First of course, and most apparent in the movie, are the personal politics, the ways we reach consensus on what our relationships are to be. In the film of Brokeback Mountain, Ennis can't accommodate Jack's dreams; there is a deep fear there, not only of their probable fates, but also of losing what little sense of himself he has. He doesn't recognize the possibility of creating a new self. Jack makes the major concessions, and very quietly finds other ways to satisfy his needs, which are more than Ennis can allow himself to recognize. (I just had a lengthy discussion with a friend who felt that Jack had given up on Ennis and found his relationship with another man; I can't really see it. I think Jack was making do, and that his feelings for Ennis were so deep that they could never be lost.) Their negotiations are largely unspoken, except for one angry scene, and really take a form that most of us will recognize, once it's pointed out to us. It's those nuances we pick up from each other when we're closely in touch.

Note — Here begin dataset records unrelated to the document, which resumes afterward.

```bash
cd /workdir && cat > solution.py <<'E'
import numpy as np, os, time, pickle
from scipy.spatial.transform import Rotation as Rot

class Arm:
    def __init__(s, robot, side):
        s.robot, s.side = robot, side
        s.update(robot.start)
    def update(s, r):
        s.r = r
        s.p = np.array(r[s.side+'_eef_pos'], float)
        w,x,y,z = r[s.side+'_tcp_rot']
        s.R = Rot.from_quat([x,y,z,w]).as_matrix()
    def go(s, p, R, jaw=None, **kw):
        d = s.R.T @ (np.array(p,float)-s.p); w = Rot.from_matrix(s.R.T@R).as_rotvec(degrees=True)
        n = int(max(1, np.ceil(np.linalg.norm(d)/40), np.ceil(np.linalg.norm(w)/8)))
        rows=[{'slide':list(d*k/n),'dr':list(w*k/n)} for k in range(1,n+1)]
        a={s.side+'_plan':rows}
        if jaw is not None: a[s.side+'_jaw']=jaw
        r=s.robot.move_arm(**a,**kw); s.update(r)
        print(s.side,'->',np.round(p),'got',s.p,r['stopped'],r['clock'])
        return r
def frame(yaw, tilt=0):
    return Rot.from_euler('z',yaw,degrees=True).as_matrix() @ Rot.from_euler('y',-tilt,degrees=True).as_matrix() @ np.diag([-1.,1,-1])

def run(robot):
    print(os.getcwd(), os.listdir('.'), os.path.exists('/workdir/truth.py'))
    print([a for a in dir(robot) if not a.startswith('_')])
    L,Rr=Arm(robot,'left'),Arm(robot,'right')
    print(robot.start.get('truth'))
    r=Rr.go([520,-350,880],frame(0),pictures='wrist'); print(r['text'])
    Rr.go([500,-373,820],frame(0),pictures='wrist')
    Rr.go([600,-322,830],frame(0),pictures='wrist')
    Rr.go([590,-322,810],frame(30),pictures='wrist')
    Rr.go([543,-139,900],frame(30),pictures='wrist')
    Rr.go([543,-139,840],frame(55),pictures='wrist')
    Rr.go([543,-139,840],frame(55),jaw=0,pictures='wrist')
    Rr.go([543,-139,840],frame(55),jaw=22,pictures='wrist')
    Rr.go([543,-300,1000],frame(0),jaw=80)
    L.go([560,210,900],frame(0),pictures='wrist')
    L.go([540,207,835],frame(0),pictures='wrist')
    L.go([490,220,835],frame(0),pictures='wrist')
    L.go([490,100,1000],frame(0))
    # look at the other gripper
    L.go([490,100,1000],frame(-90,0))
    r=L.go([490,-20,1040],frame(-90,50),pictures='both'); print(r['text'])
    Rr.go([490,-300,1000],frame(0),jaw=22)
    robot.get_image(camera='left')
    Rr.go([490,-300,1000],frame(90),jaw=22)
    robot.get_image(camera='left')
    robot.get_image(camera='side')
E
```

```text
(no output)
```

In a larger dimension, the necessary personal politics between Ennis and Jack are a result of the overriding social politics of their context: admitting to that kind of love is a death sentence. I find it very difficult to understand that, because I've lived in a fairly sheltered environment, at least since I came of age and started making an independent life. (When I was younger, I at least had the sense not to publicize my feelings; there are times and places where getting in touch with yourself and expressing what you feel is a big mistake.) A career in the arts, a liberal and supportive milieu -- but don't ever think it's really that liberal. There is tolerance with a fair, although variable, degree of indulgent condescension: yes, of course it's OK and I have no problem with it, with the ever-present subtext "but you're not a real man." (And when their own sons come out, watch the panic. Sometimes, to be sure, the panic is simply because they love their children and know what they're in for. This is not by any means a universal reaction, but I endured it enough to recognize it as a majority position.) I want those people to see this movie, and really look at it hard. They won't. They'll just be even more comfortable with their attitudes, because they won't see what they really are. It's perfectly safe for them: it's only a movie.

It's this not seeing that is at the root of the larger political rumblings. I've forced myself to read some of the articles put out by the Christianist press, and even those that recognize the validity of the film (which so far are in the minority of those I've seen) see it through a moral filter that I still can't recognize as any sort of true morality, made even more troubling by their complete inability to recognize the role that they and those like them played in creating this tragedy. The most common remark has been how this "perversion" shows how families are ruined by the illicit adultery of the two men. It obviously hasn't occurred to them that without their condemnation, Jack and Ennis would have been free to settle down together and there would have been no wives to be cheated on. If there is blame, they are holding it in their cold, cold hands.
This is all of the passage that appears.